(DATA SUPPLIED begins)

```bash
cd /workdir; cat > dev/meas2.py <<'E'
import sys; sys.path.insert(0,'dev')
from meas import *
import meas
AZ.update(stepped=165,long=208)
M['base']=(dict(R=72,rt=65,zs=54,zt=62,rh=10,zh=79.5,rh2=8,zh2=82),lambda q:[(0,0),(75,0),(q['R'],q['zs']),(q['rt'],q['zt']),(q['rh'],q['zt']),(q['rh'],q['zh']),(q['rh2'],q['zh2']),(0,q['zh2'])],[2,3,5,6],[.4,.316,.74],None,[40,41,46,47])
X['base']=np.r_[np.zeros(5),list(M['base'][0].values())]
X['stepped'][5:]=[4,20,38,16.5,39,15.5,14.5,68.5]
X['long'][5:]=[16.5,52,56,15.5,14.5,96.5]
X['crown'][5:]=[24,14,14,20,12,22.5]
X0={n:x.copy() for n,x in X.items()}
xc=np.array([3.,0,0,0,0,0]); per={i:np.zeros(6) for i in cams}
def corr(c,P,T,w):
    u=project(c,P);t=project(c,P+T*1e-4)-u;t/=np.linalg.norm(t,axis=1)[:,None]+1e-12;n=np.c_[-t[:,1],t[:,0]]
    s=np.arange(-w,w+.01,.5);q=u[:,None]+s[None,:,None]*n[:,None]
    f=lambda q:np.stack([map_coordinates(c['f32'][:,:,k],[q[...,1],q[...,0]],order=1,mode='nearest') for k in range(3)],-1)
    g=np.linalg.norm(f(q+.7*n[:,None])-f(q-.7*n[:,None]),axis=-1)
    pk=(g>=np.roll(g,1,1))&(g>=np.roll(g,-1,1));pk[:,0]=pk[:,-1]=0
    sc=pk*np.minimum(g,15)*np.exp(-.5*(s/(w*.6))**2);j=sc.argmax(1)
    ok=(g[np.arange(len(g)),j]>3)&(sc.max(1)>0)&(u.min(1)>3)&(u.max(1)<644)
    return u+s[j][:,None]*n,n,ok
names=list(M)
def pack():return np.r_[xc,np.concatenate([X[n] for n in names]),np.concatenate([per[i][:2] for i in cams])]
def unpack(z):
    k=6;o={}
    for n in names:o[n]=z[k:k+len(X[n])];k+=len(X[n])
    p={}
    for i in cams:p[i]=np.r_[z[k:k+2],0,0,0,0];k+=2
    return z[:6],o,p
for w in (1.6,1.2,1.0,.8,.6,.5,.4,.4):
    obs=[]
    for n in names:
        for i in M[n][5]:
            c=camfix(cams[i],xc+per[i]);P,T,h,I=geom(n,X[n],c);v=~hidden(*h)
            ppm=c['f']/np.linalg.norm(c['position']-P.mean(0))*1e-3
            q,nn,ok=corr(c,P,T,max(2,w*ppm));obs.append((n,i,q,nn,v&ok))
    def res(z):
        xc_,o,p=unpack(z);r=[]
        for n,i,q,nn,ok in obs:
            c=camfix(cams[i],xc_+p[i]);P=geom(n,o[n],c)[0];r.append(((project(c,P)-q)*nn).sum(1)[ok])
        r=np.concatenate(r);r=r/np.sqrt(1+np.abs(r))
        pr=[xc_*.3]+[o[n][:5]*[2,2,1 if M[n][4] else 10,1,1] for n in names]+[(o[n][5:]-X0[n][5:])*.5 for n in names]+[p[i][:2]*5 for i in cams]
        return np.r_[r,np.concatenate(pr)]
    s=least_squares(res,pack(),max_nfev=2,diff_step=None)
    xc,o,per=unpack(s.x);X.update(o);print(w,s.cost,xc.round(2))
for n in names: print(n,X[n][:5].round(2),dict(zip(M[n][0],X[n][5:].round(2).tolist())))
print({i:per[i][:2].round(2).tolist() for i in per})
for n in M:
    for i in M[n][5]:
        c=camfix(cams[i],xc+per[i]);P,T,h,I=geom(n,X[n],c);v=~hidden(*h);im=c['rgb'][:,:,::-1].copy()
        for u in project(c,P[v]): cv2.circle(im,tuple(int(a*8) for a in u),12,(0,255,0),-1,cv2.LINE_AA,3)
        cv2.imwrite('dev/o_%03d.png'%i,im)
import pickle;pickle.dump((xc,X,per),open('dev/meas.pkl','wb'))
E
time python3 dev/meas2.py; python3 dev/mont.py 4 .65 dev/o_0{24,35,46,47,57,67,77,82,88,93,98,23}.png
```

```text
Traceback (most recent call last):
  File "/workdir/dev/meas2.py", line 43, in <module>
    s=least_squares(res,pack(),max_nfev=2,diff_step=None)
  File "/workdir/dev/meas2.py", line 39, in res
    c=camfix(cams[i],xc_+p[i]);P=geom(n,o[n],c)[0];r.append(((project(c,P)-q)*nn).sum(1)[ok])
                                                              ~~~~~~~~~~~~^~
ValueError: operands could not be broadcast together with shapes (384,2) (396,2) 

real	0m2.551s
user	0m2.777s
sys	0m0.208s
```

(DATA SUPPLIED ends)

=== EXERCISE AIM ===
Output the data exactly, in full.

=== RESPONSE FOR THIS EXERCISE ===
```bash
cd /workdir; cat > dev/meas2.py <<'E'
import sys; sys.path.insert(0,'dev')
from meas import *
import meas
AZ.update(stepped=165,long=208)
M['base']=(dict(R=72,rt=65,zs=54,zt=62,rh=10,zh=79.5,rh2=8,zh2=82),lambda q:[(0,0),(75,0),(q['R'],q['zs']),(q['rt'],q['zt']),(q['rh'],q['zt']),(q['rh'],q['zh']),(q['rh2'],q['zh2']),(0,q['zh2'])],[2,3,5,6],[.4,.316,.74],None,[40,41,46,47])
X['base']=np.r_[np.zeros(5),list(M['base'][0].values())]
X['stepped'][5:]=[4,20,38,16.5,39,15.5,14.5,68.5]
X['long'][5:]=[16.5,52,56,15.5,14.5,96.5]
X['crown'][5:]=[24,14,14,20,12,22.5]
X0={n:x.copy() for n,x in X.items()}
xc=np.array([3.,0,0,0,0,0]); per={i:np.zeros(6) for i in cams}
def corr(c,P,T,w):
    u=project(c,P);t=project(c,P+T*1e-4)-u;t/=np.linalg.norm(t,axis=1)[:,None]+1e-12;n=np.c_[-t[:,1],t[:,0]]
    s=np.arange(-w,w+.01,.5);q=u[:,None]+s[None,:,None]*n[:,None]
    f=lambda q:np.stack([map_coordinates(c['f32'][:,:,k],[q[...,1],q[...,0]],order=1,mode='nearest') for k in range(3)],-1)
    g=np.linalg.norm(f(q+.7*n[:,None])-f(q-.7*n[:,None]),axis=-1)
    pk=(g>=np.roll(g,1,1))&(g>=np.roll(g,-1,1));pk[:,0]=pk[:,-1]=0
    sc=pk*np.minimum(g,15)*np.exp(-.5*(s/(w*.6))**2);j=sc.argmax(1)
    ok=(g[np.arange(len(g)),j]>3)&(sc.max(1)>0)&(u.min(1)>3)&(u.max(1)<644)
    return u+s[j][:,None]*n,n,ok
names=list(M)
def pack():return np.r_[xc,np.concatenate([X[n] for n in names]),np.concatenate([per[i][:2] for i in cams])]
def unpack(z):
    k=6;o={}
    for n in names:o[n]=z[k:k+len(X[n])];k+=len(X[n])
    p={}
    for i in cams:p[i]=np.r_[z[k:k+2],0,0,0,0];k+=2
    return z[:6],o,p
for w in (1.6,1.2,1.0,.8,.6,.5,.4,.4):
    obs=[]
    for n in names:
        for i in M[n][5]:
            c=camfix(cams[i],xc+per[i]);P,T,h,I=geom(n,X[n],c);v=~hidden(*h)
            ppm=c['f']/np.linalg.norm(c['position']-P.mean(0))*1e-3
            q,nn,ok=corr(c,P,T,max(2,w*ppm));obs.append((n,i,q,nn,v&ok))
    def res(z):
        xc_,o,p=unpack(z);r=[]
        for n,i,q,nn,ok in obs:
            c=camfix(cams[i],xc_+p[i]);P=geom(n,o[n],c)[0];r.append(((project(c,P)-q)*nn).sum(1)[ok])
        r=np.concatenate(r);r=r/np.sqrt(1+np.abs(r))
        pr=[xc_*.3]+[o[n][:5]*[2,2,1 if M[n][4] else 10,1,1] for n in names]+[(o[n][5:]-X0[n][5:])*.5 for n in names]+[p[i][:2]*5 for i in cams]
        return np.r_[r,np.concatenate(pr)]
    s=least_squares(res,pack(),max_nfev=2,diff_step=None)
    xc,o,per=unpack(s.x);X.update(o);print(w,s.cost,xc.round(2))
for n in names: print(n,X[n][:5].round(2),dict(zip(M[n][0],X[n][5:].round(2).tolist())))
print({i:per[i][:2].round(2).tolist() for i in per})
for n in M:
    for i in M[n][5]:
        c=camfix(cams[i],xc+per[i]);P,T,h,I=geom(n,X[n],c);v=~hidden(*h);im=c['rgb'][:,:,::-1].copy()
        for u in project(c,P[v]): cv2.circle(im,tuple(int(a*8) for a in u),12,(0,255,0),-1,cv2.LINE_AA,3)
        cv2.imwrite('dev/o_%03d.png'%i,im)
import pickle;pickle.dump((xc,X,per),open('dev/meas.pkl','wb'))
E
time python3 dev/meas2.py; python3 dev/mont.py 4 .65 dev/o_0{24,35,46,47,57,67,77,82,88,93,98,23}.png
```

```text
Traceback (most recent call last):
  File "/workdir/dev/meas2.py", line 43, in <module>
    s=least_squares(res,pack(),max_nfev=2,diff_step=None)
  File "/workdir/dev/meas2.py", line 39, in res
    c=camfix(cams[i],xc_+p[i]);P=geom(n,o[n],c)[0];r.append(((project(c,P)-q)*nn).sum(1)[ok])
                                                              ~~~~~~~~~~~~^~
ValueError: operands could not be broadcast together with shapes (384,2) (396,2) 

real	0m2.551s
user	0m2.777s
sys	0m0.208s
```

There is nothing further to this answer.